Data from Ashford & Sowden (1970) given by Agresti (1990) on the association between two pulmonary conditions, breathlessness and wheeze, in a large sample of coal miners who were smokers with no radiological evidence of pneumoconlosis, aged between 20--64 when examined. This data is frequently used as an example of fitting models for bivariate, binary responses.

Usage

data("CoalMiners")

Arguments

Format

A 3-dimensional table of size 2 x 2 x 9 resulting from cross-tabulating variables for 18,282 coal miners.

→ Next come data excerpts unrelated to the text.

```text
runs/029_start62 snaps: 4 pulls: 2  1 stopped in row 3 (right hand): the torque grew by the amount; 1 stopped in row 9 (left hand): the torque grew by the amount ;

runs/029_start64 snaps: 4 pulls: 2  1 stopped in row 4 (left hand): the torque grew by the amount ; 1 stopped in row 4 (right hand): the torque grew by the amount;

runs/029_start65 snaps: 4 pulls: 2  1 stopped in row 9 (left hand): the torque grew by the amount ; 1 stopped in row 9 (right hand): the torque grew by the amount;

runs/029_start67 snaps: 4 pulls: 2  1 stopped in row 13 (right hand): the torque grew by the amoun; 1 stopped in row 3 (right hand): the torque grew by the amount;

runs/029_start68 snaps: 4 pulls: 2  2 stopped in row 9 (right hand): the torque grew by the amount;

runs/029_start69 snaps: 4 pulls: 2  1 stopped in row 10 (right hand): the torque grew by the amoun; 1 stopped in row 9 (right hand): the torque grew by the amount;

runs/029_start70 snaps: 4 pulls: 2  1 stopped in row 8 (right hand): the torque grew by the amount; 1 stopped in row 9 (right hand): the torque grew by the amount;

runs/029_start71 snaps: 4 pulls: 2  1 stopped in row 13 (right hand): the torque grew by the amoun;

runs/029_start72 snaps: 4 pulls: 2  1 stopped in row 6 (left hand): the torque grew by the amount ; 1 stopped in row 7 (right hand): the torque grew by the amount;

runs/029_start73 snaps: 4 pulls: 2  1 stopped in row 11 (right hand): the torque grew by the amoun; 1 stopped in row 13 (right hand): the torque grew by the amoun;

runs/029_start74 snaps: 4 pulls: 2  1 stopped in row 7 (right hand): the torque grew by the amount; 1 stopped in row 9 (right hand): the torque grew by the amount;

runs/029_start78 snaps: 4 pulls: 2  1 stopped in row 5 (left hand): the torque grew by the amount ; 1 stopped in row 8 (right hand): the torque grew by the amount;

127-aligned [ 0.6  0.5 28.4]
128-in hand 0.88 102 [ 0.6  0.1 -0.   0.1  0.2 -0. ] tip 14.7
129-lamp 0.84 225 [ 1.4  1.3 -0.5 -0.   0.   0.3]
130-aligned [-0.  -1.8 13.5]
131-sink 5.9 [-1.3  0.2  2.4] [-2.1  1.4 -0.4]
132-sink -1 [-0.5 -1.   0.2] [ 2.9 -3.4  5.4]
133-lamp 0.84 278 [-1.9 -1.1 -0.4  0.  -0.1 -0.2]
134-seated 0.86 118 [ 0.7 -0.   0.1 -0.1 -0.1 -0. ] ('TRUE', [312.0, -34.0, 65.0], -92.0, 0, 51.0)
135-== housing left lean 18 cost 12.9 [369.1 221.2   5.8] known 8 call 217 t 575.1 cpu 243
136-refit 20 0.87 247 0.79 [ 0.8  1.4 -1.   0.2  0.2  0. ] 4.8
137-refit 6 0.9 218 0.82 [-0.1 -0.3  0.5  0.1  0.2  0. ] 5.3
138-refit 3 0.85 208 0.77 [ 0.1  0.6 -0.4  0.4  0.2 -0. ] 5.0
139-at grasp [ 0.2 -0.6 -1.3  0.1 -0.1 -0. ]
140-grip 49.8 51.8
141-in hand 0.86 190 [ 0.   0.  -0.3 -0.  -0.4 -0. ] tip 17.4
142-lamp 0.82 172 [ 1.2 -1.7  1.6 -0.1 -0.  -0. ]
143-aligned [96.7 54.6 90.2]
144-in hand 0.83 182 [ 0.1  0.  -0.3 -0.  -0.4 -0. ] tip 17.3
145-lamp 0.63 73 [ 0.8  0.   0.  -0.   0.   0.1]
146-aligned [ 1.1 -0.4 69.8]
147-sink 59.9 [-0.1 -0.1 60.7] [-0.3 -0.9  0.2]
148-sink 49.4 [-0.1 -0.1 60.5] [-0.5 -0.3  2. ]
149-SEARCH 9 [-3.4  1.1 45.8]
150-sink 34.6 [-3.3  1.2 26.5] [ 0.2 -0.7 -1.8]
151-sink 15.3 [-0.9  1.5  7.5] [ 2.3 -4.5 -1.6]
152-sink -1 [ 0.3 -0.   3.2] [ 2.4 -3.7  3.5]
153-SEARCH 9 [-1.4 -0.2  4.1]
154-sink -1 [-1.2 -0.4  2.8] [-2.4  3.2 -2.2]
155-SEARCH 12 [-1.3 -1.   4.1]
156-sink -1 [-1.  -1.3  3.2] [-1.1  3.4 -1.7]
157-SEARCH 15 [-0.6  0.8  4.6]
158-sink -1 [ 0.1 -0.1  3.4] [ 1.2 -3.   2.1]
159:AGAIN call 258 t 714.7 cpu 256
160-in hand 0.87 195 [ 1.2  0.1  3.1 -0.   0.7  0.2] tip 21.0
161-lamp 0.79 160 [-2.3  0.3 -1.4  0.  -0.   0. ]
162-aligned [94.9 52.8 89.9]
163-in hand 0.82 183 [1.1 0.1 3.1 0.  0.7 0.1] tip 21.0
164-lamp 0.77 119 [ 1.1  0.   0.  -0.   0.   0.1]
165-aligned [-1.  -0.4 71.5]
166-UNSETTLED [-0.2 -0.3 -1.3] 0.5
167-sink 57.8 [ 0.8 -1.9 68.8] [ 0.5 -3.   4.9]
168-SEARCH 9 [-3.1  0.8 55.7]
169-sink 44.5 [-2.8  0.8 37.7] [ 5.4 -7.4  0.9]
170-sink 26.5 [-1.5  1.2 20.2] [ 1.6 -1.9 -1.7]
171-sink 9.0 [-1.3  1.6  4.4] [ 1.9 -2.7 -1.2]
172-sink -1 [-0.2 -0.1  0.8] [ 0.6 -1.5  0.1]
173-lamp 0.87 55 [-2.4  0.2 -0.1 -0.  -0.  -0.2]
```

The variables and their levels are as follows:

NoNameLevels
1BreathlessnessB, NoB
2WheezeW, NoW
3Age20-24, 25-29, 30-34, ..., 60-64

Details

In an earlier version of this data set, the first group, aged 20-24, was inadvertently omitted from this data table and the breathlessness variable was called wheeze and vice versa.

References

A. Agresti (1990), Categorical Data Analysis. Wiley-Interscience, New York, Table 7.11, p. 237

J. R. Ashford and R. D. Sowdon (1970), Multivariate probit analysis, Biometrics, 26, 535--546.

M. Friendly (2000), Visualizing Categorical Data. SAS Institute, Cary, NC.

Examples

Run this code
data("CoalMiners")

ftable(CoalMiners, row.vars = 3)

## Fourfold display, both margins equated
fourfold(CoalMiners[,,2:9], mfcol = c(2,4))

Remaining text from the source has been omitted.